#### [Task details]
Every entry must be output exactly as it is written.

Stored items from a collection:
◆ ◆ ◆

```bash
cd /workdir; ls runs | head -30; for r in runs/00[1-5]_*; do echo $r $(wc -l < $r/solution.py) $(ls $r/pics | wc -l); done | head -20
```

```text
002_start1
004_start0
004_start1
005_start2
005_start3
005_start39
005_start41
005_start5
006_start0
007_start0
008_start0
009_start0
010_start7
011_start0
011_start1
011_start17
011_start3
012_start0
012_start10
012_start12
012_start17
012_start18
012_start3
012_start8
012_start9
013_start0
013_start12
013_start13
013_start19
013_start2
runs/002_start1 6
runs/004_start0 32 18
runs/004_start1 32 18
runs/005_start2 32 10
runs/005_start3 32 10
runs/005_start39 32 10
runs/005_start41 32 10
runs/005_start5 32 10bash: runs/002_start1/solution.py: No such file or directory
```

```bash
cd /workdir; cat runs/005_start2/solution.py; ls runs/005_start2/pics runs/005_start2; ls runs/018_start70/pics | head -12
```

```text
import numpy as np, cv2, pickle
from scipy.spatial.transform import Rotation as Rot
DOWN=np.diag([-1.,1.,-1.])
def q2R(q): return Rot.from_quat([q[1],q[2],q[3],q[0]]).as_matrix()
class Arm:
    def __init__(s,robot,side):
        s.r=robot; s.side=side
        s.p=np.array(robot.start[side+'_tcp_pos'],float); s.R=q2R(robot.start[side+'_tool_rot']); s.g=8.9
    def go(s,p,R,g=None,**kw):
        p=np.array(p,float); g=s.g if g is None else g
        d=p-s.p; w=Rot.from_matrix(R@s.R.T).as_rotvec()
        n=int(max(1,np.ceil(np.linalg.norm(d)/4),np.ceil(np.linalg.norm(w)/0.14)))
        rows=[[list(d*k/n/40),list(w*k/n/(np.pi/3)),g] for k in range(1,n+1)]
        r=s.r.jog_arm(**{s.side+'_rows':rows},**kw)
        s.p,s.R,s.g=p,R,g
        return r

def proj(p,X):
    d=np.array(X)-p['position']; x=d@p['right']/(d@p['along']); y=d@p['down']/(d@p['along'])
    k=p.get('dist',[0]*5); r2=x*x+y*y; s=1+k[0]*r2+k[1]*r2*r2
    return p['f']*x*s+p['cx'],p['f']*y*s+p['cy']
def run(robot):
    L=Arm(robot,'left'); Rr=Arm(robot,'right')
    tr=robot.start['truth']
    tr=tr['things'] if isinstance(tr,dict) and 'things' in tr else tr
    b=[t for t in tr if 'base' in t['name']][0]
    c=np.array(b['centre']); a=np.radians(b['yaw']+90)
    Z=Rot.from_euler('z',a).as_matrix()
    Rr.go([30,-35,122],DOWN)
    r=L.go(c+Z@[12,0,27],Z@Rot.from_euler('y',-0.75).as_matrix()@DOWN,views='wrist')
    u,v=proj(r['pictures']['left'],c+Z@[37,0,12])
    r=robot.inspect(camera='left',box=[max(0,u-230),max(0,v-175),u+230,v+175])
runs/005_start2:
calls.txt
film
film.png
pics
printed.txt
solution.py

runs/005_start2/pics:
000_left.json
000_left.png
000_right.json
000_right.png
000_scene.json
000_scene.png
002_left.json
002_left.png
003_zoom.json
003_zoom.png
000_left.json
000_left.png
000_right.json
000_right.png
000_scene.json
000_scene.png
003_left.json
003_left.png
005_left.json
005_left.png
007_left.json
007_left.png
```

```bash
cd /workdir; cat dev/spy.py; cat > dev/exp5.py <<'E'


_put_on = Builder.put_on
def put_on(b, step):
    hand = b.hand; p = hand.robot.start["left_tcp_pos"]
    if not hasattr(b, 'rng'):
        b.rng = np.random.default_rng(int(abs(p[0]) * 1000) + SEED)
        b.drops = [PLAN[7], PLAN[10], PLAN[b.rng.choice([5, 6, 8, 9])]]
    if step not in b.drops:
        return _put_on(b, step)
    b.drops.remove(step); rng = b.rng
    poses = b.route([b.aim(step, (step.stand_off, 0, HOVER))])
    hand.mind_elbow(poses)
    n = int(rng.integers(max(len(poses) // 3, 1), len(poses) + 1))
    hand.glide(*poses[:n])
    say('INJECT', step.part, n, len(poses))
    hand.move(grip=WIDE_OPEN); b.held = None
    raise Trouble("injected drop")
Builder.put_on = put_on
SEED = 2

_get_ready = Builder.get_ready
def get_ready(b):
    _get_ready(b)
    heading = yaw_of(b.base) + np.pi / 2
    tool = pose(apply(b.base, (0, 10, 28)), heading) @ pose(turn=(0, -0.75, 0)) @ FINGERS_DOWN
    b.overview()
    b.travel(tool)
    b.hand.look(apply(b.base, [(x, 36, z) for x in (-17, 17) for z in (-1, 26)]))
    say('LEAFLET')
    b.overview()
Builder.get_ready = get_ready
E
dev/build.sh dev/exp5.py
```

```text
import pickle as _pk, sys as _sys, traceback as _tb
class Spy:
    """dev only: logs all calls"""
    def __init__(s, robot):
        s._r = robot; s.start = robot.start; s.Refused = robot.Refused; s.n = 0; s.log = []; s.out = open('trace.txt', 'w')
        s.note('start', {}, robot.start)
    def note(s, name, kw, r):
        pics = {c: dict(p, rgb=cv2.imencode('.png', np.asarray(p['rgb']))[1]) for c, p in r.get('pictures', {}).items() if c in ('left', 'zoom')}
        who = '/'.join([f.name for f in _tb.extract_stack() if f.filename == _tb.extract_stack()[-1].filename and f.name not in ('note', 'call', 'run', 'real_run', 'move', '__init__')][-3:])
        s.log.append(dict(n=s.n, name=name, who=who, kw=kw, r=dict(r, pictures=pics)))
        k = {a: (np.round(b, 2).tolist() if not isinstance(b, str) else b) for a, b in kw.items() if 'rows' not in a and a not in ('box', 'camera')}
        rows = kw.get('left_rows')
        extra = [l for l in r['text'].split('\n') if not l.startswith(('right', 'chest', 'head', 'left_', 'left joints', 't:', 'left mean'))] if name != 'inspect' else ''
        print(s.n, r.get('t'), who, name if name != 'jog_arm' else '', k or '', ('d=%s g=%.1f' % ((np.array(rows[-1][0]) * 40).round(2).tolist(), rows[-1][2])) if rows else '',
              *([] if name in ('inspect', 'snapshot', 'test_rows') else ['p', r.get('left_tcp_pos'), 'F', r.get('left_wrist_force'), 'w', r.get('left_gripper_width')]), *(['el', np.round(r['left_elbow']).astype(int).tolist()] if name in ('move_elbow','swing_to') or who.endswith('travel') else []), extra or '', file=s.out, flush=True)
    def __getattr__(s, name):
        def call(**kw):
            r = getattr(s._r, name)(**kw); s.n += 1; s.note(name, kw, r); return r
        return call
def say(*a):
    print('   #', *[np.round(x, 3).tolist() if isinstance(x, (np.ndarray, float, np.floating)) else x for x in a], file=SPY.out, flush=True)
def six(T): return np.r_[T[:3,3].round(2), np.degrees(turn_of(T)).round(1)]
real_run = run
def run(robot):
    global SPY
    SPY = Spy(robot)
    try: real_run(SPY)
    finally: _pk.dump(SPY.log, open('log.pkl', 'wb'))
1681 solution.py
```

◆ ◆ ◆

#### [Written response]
```bash
cd /workdir; ls runs | head -30; for r in runs/00[1-5]_*; do echo $r $(wc -l < $r/solution.py) $(ls $r/pics | wc -l); done | head -20
```

```text
002_start1
004_start0
004_start1
005_start2
005_start3
005_start39
005_start41
005_start5
006_start0
007_start0
008_start0
009_start0
010_start7
011_start0
011_start1
011_start17
011_start3
012_start0
012_start10
012_start12
012_start17
012_start18
012_start3
012_start8
012_start9
013_start0
013_start12
013_start13
013_start19
013_start2
runs/002_start1 6
runs/004_start0 32 18
runs/004_start1 32 18
runs/005_start2 32 10
runs/005_start3 32 10
runs/005_start39 32 10
runs/005_start41 32 10
runs/005_start5 32 10bash: runs/002_start1/solution.py: No such file or directory
```

```bash
cd /workdir; cat runs/005_start2/solution.py; ls runs/005_start2/pics runs/005_start2; ls runs/018_start70/pics | head -12
```

```text
import numpy as np, cv2, pickle
from scipy.spatial.transform import Rotation as Rot
DOWN=np.diag([-1.,1.,-1.])
def q2R(q): return Rot.from_quat([q[1],q[2],q[3],q[0]]).as_matrix()
class Arm:
    def __init__(s,robot,side):
        s.r=robot; s.side=side
        s.p=np.array(robot.start[side+'_tcp_pos'],float); s.R=q2R(robot.start[side+'_tool_rot']); s.g=8.9
    def go(s,p,R,g=None,**kw):
        p=np.array(p,float); g=s.g if g is None else g
        d=p-s.p; w=Rot.from_matrix(R@s.R.T).as_rotvec()
        n=int(max(1,np.ceil(np.linalg.norm(d)/4),np.ceil(np.linalg.norm(w)/0.14)))
        rows=[[list(d*k/n/40),list(w*k/n/(np.pi/3)),g] for k in range(1,n+1)]
        r=s.r.jog_arm(**{s.side+'_rows':rows},**kw)
        s.p,s.R,s.g=p,R,g
        return r

def proj(p,X):
    d=np.array(X)-p['position']; x=d@p['right']/(d@p['along']); y=d@p['down']/(d@p['along'])
    k=p.get('dist',[0]*5); r2=x*x+y*y; s=1+k[0]*r2+k[1]*r2*r2
    return p['f']*x*s+p['cx'],p['f']*y*s+p['cy']
def run(robot):
    L=Arm(robot,'left'); Rr=Arm(robot,'right')
    tr=robot.start['truth']
    tr=tr['things'] if isinstance(tr,dict) and 'things' in tr else tr
    b=[t for t in tr if 'base' in t['name']][0]
    c=np.array(b['centre']); a=np.radians(b['yaw']+90)
    Z=Rot.from_euler('z',a).as_matrix()
    Rr.go([30,-35,122],DOWN)
    r=L.go(c+Z@[12,0,27],Z@Rot.from_euler('y',-0.75).as_matrix()@DOWN,views='wrist')
    u,v=proj(r['pictures']['left'],c+Z@[37,0,12])
    r=robot.inspect(camera='left',box=[max(0,u-230),max(0,v-175),u+230,v+175])
runs/005_start2:
calls.txt
film
film.png
pics
printed.txt
solution.py

runs/005_start2/pics:
000_left.json
000_left.png
000_right.json
000_right.png
000_scene.json
000_scene.png
002_left.json
002_left.png
003_zoom.json
003_zoom.png
000_left.json
000_left.png
000_right.json
000_right.png
000_scene.json
000_scene.png
003_left.json
003_left.png
005_left.json
005_left.png
007_left.json
007_left.png
```

```bash
cd /workdir; cat dev/spy.py; cat > dev/exp5.py <<'E'


_put_on = Builder.put_on
def put_on(b, step):
    hand = b.hand; p = hand.robot.start["left_tcp_pos"]
    if not hasattr(b, 'rng'):
        b.rng = np.random.default_rng(int(abs(p[0]) * 1000) + SEED)
        b.drops = [PLAN[7], PLAN[10], PLAN[b.rng.choice([5, 6, 8, 9])]]
    if step not in b.drops:
        return _put_on(b, step)
    b.drops.remove(step); rng = b.rng
    poses = b.route([b.aim(step, (step.stand_off, 0, HOVER))])
    hand.mind_elbow(poses)
    n = int(rng.integers(max(len(poses) // 3, 1), len(poses) + 1))
    hand.glide(*poses[:n])
    say('INJECT', step.part, n, len(poses))
    hand.move(grip=WIDE_OPEN); b.held = None
    raise Trouble("injected drop")
Builder.put_on = put_on
SEED = 2

_get_ready = Builder.get_ready
def get_ready(b):
    _get_ready(b)
    heading = yaw_of(b.base) + np.pi / 2
    tool = pose(apply(b.base, (0, 10, 28)), heading) @ pose(turn=(0, -0.75, 0)) @ FINGERS_DOWN
    b.overview()
    b.travel(tool)
    b.hand.look(apply(b.base, [(x, 36, z) for x in (-17, 17) for z in (-1, 26)]))
    say('LEAFLET')
    b.overview()
Builder.get_ready = get_ready
E
dev/build.sh dev/exp5.py
```

```text
import pickle as _pk, sys as _sys, traceback as _tb
class Spy:
    """dev only: logs all calls"""
    def __init__(s, robot):
        s._r = robot; s.start = robot.start; s.Refused = robot.Refused; s.n = 0; s.log = []; s.out = open('trace.txt', 'w')
        s.note('start', {}, robot.start)
    def note(s, name, kw, r):
        pics = {c: dict(p, rgb=cv2.imencode('.png', np.asarray(p['rgb']))[1]) for c, p in r.get('pictures', {}).items() if c in ('left', 'zoom')}
        who = '/'.join([f.name for f in _tb.extract_stack() if f.filename == _tb.extract_stack()[-1].filename and f.name not in ('note', 'call', 'run', 'real_run', 'move', '__init__')][-3:])
        s.log.append(dict(n=s.n, name=name, who=who, kw=kw, r=dict(r, pictures=pics)))
        k = {a: (np.round(b, 2).tolist() if not isinstance(b, str) else b) for a, b in kw.items() if 'rows' not in a and a not in ('box', 'camera')}
        rows = kw.get('left_rows')
        extra = [l for l in r['text'].split('\n') if not l.startswith(('right', 'chest', 'head', 'left_', 'left joints', 't:', 'left mean'))] if name != 'inspect' else ''
        print(s.n, r.get('t'), who, name if name != 'jog_arm' else '', k or '', ('d=%s g=%.1f' % ((np.array(rows[-1][0]) * 40).round(2).tolist(), rows[-1][2])) if rows else '',
              *([] if name in ('inspect', 'snapshot', 'test_rows') else ['p', r.get('left_tcp_pos'), 'F', r.get('left_wrist_force'), 'w', r.get('left_gripper_width')]), *(['el', np.round(r['left_elbow']).astype(int).tolist()] if name in ('move_elbow','swing_to') or who.endswith('travel') else []), extra or '', file=s.out, flush=True)
    def __getattr__(s, name):
        def call(**kw):
            r = getattr(s._r, name)(**kw); s.n += 1; s.note(name, kw, r); return r
        return call
def say(*a):
    print('   #', *[np.round(x, 3).tolist() if isinstance(x, (np.ndarray, float, np.floating)) else x for x in a], file=SPY.out, flush=True)
def six(T): return np.r_[T[:3,3].round(2), np.degrees(turn_of(T)).round(1)]
real_run = run
def run(robot):
    global SPY
    SPY = Spy(robot)
    try: real_run(SPY)
    finally: _pk.dump(SPY.log, open('log.pkl', 'wb'))
1681 solution.py
```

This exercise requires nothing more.